You know those little things that bug you even though you can't quite put a finger on why?
That's happened to me a couple times recently.
At recent concerts by The Arkells here in Whistler and Adele down in Vancouver, the performers asked audience members to pull out and wave their cell phones, ideally with the flashlight app on, mimicking lighters than have since gone out of style.
It's a trend that's been happening for a while, no doubt, but it's one that's always rubbed me the wrong way, though I can't determine exactly why.

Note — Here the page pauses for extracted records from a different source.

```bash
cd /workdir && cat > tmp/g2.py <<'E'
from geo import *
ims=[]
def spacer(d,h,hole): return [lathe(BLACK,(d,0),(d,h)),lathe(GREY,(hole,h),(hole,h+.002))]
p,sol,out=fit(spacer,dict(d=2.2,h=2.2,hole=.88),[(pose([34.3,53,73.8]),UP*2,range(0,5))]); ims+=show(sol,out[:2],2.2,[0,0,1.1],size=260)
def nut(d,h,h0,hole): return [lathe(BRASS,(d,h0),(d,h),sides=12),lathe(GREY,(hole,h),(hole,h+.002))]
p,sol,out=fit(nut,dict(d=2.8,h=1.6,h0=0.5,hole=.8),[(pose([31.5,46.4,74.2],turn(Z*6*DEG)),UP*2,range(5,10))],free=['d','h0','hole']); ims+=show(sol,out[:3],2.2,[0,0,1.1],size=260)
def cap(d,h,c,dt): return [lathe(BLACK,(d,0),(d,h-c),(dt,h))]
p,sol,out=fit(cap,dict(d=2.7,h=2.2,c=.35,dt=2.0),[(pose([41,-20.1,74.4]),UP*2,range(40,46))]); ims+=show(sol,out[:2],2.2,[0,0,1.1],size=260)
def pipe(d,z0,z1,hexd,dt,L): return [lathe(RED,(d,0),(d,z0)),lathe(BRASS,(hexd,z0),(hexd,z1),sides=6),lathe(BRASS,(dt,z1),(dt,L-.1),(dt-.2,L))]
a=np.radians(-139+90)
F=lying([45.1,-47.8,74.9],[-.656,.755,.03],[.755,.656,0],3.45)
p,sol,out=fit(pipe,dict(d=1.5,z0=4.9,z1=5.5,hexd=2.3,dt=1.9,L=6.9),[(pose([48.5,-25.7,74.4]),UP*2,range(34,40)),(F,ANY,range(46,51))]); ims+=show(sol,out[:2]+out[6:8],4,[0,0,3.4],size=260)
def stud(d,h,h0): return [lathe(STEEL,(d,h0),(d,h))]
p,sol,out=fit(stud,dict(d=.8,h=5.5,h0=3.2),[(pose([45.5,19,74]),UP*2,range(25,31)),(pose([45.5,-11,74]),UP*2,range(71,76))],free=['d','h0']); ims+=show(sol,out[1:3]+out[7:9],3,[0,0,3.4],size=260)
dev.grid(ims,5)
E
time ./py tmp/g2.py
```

Let's take a couple steps back, perhaps.
There seem to be disputes over how the tradition of lighting extremely small fires at concerts began. Some point to folk singer Melanie's set at Woodstock in 1969, where she played after a massive downpour and crowd members lit candles in appreciation of her set. She later wrote "Lay Down (Candles in the Rain)" about the experience (and for my money, her cover of The Rolling Stones' "Ruby Tuesday" is the better version). A month later, John Lennon and Yoko Ono were hyped up by MC Kim Fowley instructing fans to "Get (their) matches ready." After the BIC disposable lighter debuted in the early '70s, the first occurrence seems to be at a Bob Dylan and The Band concert, and the image was even immortalized on the Before the Flood album cover. And whether it's the cause or more of an opportunist move, those lighting up some smokeables certainly took advantage of the situation.
I can't exactly remember the first time I saw a phone used in place of a lighter but it rubbed me the wrong way immediately.
I was one of the rare Millennials who tried to avoid cell phones and wasn't overjoyed when I got a little Nokia for Christmas in 2004. Few of my friends had cells at that time, so if any of us were away from a landline, we were only found by instinct or by chance. It felt like a revocation of freedom at the time, but in practice, was a tool my parents and I rarely used.
Even though they were more basic at that time, cell phones were more of a luxury item than the necessity they are, or at least perceived to be, today. So upon seeing that first wave of mobile light, at the time, it felt like people were being asked to wave their diamond rings or Armani sport coats (if they had them, of course).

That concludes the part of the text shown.